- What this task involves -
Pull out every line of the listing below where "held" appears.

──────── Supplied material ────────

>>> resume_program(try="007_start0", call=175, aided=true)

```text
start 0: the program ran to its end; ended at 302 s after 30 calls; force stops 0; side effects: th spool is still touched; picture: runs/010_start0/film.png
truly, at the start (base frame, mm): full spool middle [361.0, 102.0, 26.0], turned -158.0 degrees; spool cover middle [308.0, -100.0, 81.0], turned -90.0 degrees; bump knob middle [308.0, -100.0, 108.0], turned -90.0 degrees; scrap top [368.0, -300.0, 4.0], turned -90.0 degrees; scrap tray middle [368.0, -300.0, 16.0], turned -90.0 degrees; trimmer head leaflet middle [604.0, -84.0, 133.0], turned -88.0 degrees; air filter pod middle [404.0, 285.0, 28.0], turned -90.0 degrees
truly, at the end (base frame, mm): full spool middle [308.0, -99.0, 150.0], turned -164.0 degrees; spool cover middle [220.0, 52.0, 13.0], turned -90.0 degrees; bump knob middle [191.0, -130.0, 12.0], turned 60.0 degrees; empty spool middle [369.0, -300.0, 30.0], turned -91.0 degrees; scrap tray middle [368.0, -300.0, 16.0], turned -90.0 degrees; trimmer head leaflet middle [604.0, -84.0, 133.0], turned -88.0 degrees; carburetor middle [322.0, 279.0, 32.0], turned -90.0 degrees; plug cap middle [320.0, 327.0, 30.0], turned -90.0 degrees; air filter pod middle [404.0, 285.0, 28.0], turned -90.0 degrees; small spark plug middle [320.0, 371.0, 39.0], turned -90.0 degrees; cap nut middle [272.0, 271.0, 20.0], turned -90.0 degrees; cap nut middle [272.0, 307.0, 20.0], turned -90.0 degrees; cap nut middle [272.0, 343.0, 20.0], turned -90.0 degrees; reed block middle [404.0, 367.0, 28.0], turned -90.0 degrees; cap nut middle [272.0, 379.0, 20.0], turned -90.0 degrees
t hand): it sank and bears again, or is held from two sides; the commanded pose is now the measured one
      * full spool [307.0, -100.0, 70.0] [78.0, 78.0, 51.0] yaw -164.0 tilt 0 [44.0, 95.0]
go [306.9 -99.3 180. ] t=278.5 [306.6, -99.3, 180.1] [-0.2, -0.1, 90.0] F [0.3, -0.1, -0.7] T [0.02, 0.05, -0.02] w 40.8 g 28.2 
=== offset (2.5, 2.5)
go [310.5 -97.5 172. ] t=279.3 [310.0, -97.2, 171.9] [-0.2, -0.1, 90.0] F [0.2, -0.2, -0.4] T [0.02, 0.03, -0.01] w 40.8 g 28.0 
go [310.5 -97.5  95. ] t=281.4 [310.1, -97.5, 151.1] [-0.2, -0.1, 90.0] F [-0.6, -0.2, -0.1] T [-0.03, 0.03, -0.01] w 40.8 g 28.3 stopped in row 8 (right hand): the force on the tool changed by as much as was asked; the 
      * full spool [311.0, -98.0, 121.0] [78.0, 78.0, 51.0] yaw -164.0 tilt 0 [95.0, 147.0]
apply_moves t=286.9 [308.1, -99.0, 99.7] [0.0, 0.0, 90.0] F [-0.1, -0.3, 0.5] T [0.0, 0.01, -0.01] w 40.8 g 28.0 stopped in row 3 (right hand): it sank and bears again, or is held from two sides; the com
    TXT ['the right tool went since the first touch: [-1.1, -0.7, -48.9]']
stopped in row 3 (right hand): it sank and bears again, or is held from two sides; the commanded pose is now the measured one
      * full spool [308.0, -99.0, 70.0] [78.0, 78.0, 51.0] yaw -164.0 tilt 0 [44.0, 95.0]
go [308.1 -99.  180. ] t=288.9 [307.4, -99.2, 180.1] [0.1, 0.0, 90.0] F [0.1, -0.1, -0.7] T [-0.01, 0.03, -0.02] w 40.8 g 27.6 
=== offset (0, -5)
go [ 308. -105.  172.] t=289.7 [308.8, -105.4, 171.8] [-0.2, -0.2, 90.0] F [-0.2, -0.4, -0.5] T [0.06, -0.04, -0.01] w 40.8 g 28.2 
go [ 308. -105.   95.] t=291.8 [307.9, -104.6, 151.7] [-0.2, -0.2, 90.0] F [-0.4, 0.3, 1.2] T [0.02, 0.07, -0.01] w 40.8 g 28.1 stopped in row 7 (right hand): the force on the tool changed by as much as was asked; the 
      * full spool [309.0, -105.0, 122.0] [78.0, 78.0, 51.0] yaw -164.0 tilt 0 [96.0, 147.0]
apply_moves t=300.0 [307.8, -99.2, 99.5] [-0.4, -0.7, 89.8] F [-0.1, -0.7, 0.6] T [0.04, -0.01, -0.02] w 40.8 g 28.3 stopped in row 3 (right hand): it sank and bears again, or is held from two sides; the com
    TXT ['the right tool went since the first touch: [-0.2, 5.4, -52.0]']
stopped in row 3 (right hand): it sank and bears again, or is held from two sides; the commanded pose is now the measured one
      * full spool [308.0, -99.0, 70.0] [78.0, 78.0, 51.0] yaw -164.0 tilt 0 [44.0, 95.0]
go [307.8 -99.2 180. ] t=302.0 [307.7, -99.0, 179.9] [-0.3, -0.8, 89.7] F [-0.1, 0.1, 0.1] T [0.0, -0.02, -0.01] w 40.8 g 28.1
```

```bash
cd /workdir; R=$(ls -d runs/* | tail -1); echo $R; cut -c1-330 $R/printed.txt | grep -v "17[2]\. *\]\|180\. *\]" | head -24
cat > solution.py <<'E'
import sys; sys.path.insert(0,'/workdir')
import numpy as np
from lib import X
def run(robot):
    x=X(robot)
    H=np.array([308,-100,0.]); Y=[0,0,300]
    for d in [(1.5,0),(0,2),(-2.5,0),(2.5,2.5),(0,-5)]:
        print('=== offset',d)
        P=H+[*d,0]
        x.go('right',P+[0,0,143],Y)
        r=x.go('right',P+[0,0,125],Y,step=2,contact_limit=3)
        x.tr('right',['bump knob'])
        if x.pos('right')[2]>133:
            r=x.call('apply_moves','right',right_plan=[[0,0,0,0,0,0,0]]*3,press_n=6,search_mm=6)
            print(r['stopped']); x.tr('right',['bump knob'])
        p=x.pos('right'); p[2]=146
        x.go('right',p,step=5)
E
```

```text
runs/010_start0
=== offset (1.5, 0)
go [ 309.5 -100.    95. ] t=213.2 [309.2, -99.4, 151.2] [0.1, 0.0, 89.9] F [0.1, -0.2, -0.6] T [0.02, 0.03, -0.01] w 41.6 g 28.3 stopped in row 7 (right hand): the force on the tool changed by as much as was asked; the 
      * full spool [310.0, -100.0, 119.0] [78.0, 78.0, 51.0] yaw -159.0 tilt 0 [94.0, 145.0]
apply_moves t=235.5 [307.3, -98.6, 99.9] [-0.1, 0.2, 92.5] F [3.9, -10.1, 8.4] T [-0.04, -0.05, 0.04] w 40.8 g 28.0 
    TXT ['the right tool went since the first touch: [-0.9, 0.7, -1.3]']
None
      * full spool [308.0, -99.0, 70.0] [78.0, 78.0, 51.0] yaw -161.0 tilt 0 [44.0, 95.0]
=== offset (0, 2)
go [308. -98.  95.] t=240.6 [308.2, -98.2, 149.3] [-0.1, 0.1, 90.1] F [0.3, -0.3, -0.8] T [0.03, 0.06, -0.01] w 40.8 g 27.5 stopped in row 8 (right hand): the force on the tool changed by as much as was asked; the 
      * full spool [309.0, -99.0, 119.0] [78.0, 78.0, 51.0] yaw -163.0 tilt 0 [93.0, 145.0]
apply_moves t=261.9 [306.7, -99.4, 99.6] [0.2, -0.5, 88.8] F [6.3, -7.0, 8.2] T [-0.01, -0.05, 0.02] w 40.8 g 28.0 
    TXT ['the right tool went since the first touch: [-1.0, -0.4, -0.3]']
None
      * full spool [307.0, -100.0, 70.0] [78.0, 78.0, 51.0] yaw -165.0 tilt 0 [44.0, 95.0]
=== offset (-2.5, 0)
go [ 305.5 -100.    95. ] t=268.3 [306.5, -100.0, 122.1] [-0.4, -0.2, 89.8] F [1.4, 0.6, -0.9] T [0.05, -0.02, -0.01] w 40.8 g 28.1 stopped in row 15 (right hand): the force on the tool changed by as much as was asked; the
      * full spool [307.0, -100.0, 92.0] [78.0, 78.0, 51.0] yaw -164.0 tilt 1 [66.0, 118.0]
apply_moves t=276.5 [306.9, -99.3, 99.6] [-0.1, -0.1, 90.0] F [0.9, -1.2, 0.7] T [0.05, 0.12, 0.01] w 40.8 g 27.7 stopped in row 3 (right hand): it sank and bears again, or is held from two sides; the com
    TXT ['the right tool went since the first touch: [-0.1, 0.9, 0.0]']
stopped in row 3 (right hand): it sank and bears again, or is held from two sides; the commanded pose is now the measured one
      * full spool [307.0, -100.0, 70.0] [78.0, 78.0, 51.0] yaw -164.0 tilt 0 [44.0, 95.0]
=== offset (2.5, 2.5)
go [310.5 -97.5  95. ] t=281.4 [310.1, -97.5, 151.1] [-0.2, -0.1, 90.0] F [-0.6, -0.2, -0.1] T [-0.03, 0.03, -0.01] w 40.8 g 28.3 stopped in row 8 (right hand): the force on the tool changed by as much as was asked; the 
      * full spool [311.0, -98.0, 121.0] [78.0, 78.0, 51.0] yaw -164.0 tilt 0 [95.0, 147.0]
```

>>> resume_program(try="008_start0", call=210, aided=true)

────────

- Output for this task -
t hand): it sank and bears again, or is held from two sides; the commanded pose is now the measured one
apply_moves t=286.9 [308.1, -99.0, 99.7] [0.0, 0.0, 90.0] F [-0.1, -0.3, 0.5] T [0.0, 0.01, -0.01] w 40.8 g 28.0 stopped in row 3 (right hand): it sank and bears again, or is held from two sides; the com
stopped in row 3 (right hand): it sank and bears again, or is held from two sides; the commanded pose is now the measured one
apply_moves t=300.0 [307.8, -99.2, 99.5] [-0.4, -0.7, 89.8] F [-0.1, -0.7, 0.6] T [0.04, -0.01, -0.02] w 40.8 g 28.3 stopped in row 3 (right hand): it sank and bears again, or is held from two sides; the com
stopped in row 3 (right hand): it sank and bears again, or is held from two sides; the commanded pose is now the measured one
apply_moves t=276.5 [306.9, -99.3, 99.6] [-0.1, -0.1, 90.0] F [0.9, -1.2, 0.7] T [0.05, 0.12, 0.01] w 40.8 g 27.7 stopped in row 3 (right hand): it sank and bears again, or is held from two sides; the com
stopped in row 3 (right hand): it sank and bears again, or is held from two sides; the commanded pose is now the measured one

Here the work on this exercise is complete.